Researchers from Carnegie Mellon University (CMU) have created the first robotically driven experimentation system to determine the effects of a large number of drugs on many proteins, reducing the number of necessary experiments by 70%.
The model, presented in the journal eLife, uses an approach that could lead to accurate predictions of the interactions between novel drugs and their targets, helping reduce the cost of drug discovery.

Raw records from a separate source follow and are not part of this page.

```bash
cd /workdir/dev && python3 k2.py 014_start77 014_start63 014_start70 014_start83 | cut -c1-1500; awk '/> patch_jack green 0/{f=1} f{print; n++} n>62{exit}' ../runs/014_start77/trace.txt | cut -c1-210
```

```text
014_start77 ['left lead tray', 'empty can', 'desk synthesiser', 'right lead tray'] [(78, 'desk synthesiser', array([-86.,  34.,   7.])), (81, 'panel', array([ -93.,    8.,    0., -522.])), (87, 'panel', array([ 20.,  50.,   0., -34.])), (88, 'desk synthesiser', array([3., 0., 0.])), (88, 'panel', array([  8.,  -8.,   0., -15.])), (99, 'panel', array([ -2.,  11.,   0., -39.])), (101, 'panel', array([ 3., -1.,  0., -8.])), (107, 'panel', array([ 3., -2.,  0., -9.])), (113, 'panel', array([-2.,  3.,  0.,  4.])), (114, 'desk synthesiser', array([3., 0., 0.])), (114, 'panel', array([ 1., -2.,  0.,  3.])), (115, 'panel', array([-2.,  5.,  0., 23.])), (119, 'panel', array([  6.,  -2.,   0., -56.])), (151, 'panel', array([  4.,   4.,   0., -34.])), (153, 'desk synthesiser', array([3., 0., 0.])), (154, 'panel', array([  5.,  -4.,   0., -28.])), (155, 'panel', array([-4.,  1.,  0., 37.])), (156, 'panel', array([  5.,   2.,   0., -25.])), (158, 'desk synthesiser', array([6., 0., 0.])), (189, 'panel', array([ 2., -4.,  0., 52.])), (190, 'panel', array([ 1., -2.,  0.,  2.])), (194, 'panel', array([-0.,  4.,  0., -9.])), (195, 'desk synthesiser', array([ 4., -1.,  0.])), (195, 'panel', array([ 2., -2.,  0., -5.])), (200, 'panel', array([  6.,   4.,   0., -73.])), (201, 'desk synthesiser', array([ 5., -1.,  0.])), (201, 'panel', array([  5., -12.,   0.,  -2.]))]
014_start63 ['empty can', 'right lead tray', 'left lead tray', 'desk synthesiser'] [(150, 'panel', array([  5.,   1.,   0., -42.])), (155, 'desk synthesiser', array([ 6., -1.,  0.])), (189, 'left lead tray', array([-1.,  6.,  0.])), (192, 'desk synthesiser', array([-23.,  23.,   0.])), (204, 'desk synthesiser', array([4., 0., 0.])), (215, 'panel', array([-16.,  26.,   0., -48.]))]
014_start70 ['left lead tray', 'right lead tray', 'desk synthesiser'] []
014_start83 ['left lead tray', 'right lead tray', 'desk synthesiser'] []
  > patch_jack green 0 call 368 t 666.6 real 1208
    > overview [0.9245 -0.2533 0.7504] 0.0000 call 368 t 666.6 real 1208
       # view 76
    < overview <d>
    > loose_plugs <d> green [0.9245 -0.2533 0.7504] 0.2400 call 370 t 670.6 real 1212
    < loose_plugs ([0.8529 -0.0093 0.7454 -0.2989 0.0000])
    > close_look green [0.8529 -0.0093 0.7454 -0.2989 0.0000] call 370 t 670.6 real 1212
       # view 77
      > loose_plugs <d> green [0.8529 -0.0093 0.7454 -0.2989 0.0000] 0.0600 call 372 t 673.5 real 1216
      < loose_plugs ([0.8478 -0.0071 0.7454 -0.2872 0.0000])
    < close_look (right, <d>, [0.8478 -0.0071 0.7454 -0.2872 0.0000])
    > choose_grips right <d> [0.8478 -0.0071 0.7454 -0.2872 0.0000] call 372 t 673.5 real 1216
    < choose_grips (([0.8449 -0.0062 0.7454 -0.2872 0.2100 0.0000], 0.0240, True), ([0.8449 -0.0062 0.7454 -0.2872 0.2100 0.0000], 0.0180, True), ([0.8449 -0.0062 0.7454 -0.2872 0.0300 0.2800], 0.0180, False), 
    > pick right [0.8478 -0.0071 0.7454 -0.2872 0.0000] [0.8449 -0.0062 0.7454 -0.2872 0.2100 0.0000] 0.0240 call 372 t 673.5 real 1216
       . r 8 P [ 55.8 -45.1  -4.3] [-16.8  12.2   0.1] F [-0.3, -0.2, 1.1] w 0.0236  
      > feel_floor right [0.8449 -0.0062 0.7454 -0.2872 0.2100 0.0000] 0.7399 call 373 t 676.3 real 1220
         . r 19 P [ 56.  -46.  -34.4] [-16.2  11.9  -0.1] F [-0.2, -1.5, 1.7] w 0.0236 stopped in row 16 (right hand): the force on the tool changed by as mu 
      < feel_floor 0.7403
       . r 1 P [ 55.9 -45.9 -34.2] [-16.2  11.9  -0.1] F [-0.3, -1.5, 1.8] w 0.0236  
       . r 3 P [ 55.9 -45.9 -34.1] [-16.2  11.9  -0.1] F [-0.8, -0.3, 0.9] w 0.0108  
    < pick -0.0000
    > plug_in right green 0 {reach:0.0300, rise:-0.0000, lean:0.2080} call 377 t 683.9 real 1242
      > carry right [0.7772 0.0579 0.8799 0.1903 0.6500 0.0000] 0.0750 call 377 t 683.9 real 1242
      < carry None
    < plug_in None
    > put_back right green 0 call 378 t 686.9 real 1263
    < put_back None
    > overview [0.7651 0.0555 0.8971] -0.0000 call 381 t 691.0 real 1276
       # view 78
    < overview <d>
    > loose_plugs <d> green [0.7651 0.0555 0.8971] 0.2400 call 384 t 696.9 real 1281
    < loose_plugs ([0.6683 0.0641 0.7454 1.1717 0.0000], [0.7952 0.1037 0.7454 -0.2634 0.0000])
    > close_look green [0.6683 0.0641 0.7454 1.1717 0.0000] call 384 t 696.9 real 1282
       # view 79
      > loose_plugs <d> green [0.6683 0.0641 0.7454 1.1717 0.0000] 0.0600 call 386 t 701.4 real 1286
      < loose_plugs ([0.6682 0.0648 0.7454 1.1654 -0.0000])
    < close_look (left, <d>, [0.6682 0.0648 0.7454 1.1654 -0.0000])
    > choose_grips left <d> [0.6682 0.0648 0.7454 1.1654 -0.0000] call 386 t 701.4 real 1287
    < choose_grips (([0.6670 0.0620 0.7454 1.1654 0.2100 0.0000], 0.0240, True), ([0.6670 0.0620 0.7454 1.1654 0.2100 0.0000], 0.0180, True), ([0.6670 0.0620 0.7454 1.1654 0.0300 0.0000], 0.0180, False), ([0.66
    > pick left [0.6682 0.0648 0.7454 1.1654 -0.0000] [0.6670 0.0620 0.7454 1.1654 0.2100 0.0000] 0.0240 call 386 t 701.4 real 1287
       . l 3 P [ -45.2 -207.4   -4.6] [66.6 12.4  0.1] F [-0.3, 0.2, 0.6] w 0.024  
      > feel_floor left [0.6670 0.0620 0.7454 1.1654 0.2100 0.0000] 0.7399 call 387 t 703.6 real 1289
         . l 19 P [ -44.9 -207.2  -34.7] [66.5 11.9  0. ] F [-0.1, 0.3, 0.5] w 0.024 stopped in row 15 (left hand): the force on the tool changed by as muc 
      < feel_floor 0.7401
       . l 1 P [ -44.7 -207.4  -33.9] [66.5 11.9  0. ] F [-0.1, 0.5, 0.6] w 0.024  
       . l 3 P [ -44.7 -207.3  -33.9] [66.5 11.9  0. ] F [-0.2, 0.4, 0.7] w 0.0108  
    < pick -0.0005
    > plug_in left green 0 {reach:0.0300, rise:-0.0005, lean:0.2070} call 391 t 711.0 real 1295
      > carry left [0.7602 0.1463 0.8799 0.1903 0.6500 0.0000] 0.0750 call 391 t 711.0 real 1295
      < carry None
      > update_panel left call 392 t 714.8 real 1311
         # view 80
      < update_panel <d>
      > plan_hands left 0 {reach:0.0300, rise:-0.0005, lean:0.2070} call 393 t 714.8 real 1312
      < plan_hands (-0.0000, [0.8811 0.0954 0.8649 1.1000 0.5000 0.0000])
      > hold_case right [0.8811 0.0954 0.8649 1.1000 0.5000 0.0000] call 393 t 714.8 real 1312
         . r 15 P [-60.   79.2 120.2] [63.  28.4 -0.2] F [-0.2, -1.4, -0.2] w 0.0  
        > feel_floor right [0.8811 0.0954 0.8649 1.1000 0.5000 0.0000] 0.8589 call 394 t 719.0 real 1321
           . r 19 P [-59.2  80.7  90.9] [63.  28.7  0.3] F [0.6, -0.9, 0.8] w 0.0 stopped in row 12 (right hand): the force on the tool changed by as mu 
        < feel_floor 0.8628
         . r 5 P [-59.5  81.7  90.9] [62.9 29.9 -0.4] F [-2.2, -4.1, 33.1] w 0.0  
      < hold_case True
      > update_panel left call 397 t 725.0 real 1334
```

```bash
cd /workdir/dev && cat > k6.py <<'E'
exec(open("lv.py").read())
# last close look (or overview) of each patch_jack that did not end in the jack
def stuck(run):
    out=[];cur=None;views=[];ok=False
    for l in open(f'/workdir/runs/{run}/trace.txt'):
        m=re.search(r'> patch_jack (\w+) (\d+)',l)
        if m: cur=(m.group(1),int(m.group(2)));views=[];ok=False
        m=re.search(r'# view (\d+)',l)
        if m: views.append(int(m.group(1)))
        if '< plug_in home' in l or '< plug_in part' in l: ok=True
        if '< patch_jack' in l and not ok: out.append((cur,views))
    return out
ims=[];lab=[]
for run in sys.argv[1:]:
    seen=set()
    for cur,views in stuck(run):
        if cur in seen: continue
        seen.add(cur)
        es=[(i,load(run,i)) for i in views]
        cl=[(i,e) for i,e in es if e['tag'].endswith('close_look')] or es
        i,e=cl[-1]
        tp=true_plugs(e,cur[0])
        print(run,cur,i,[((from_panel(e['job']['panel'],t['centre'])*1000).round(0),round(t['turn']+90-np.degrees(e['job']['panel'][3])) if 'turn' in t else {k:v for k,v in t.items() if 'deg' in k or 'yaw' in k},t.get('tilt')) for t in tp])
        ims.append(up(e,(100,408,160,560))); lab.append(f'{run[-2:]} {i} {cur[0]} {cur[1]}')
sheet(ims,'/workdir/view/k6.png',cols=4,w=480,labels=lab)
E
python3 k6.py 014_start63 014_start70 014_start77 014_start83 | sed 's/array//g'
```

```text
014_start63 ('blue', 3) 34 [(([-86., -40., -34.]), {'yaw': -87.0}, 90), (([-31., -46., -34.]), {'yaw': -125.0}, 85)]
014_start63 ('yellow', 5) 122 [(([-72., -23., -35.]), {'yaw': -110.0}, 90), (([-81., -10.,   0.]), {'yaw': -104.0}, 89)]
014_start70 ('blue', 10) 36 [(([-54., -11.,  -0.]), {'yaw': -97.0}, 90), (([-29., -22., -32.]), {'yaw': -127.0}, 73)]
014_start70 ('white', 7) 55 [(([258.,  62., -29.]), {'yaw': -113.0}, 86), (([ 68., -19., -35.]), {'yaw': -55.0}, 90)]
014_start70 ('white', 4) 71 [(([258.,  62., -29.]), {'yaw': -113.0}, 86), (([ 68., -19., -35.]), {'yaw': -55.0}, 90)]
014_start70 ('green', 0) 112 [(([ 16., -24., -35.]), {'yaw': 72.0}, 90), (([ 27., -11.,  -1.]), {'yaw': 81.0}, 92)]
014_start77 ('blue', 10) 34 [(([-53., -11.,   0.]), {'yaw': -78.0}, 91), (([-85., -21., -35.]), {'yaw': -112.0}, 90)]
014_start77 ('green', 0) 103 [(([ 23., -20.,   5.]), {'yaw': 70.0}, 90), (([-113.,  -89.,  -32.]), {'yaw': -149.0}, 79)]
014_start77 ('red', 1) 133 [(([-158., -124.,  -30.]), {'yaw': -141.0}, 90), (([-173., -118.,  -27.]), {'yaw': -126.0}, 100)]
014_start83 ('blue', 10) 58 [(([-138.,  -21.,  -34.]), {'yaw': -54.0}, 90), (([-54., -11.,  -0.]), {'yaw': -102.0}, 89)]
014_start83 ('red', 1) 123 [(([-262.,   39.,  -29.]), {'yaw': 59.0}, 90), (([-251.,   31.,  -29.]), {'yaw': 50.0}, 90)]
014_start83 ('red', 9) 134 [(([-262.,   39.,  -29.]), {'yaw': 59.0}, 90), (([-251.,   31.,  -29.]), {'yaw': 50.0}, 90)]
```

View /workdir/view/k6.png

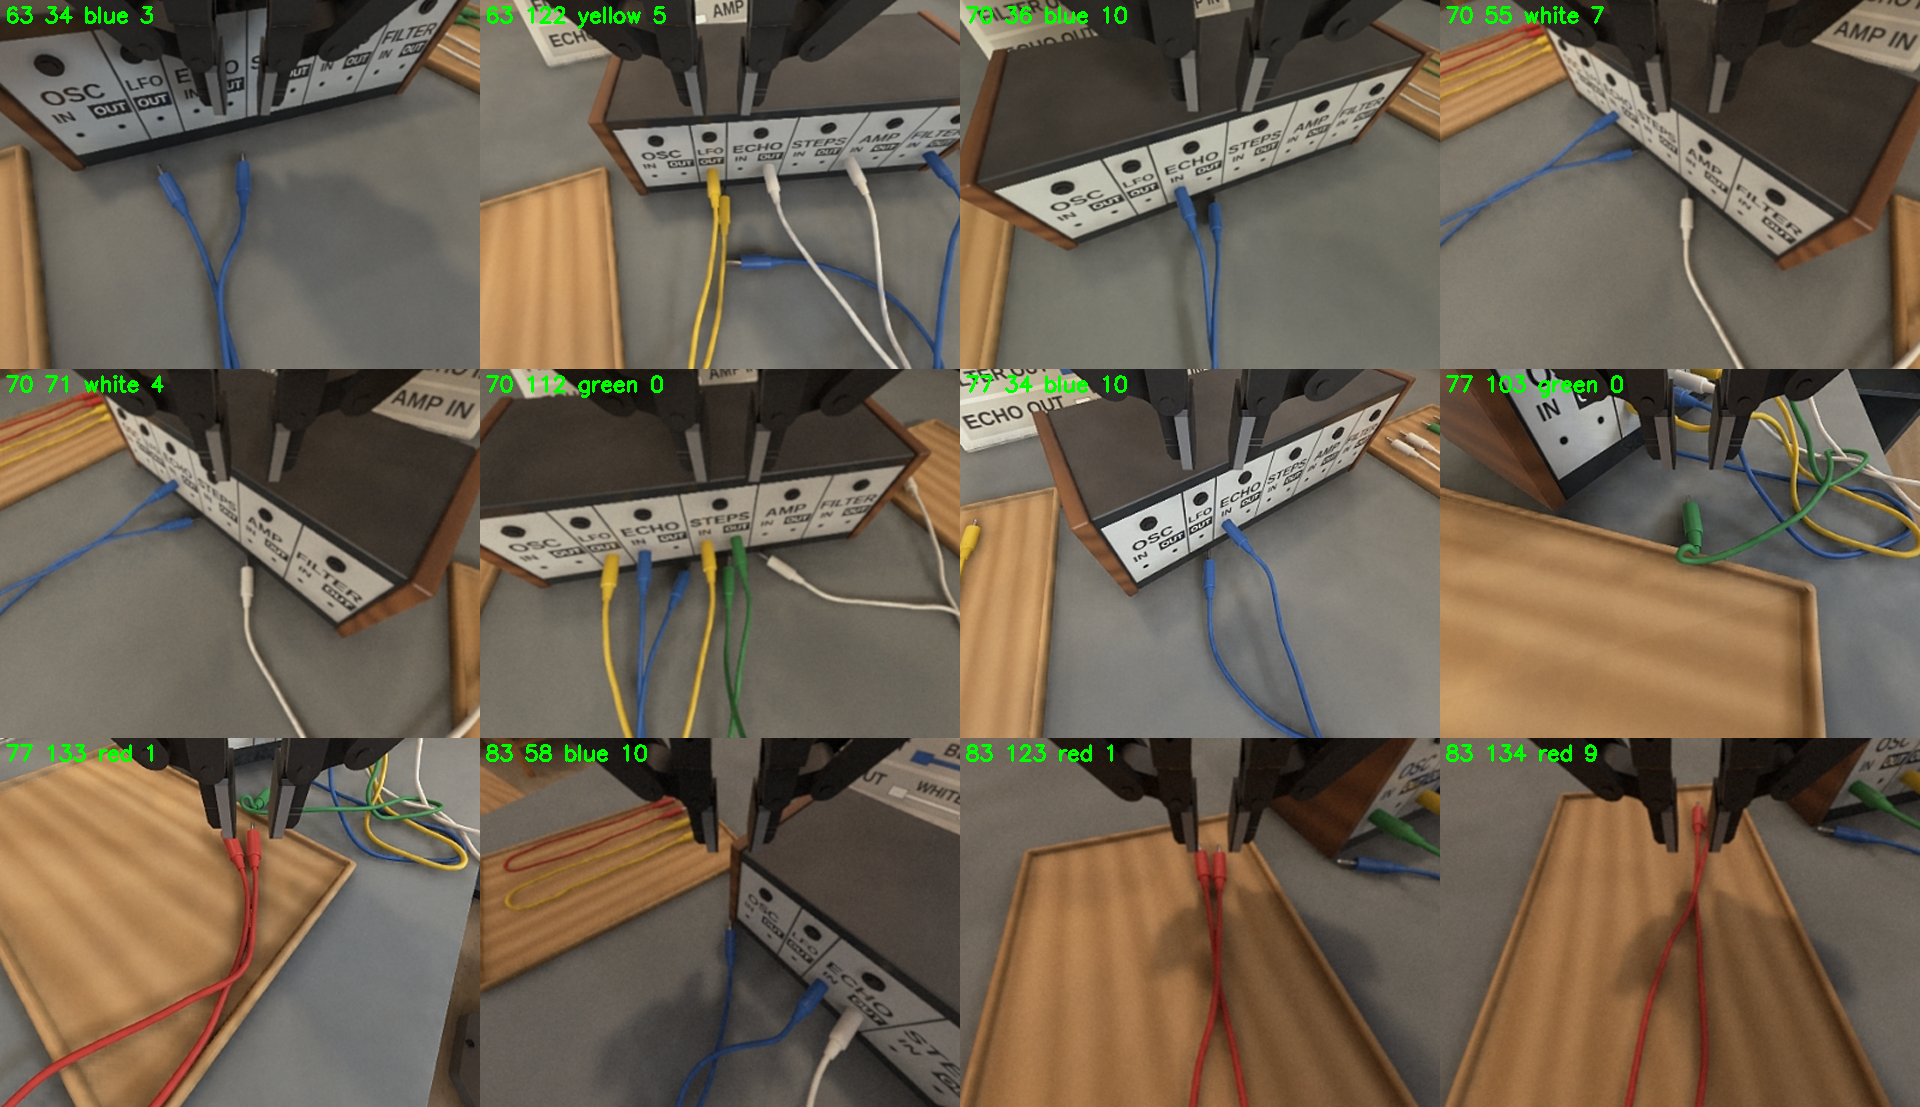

“Biomedical scientists have invested a lot of effort in making it easier to perform numerous experiments quickly and cheaply,” says lead author Armaghan Naik, a Lane Fellow in CMU’s Computational Biology Department.
“However, we simply cannot perform an experiment for every possible combination of biological conditions, such as genetic mutation and cell type. Researchers have therefore had to choose a few conditions or targets to test exhaustively, or pick experiments themselves. The question is which experiments do you pick?”
Naik says that careful balance between performing experiments that can be predicted confidently and those that cannot is a challenge for humans, as it requires reasoning about an enormous amount of hypothetical outcomes at the same time.
To address this problem, the research team has previously described the application of a machine learning approach called “active learning”. This involves a computer repeatedly choosing which experiments to do, in order to learn efficiently from the patterns it observes in the data. The team is led by senior author Robert F. Murphy, Professor at the Ray and Stephanie Lane Center for Computational Biology, and Head of CMU’s Computational Biology Department.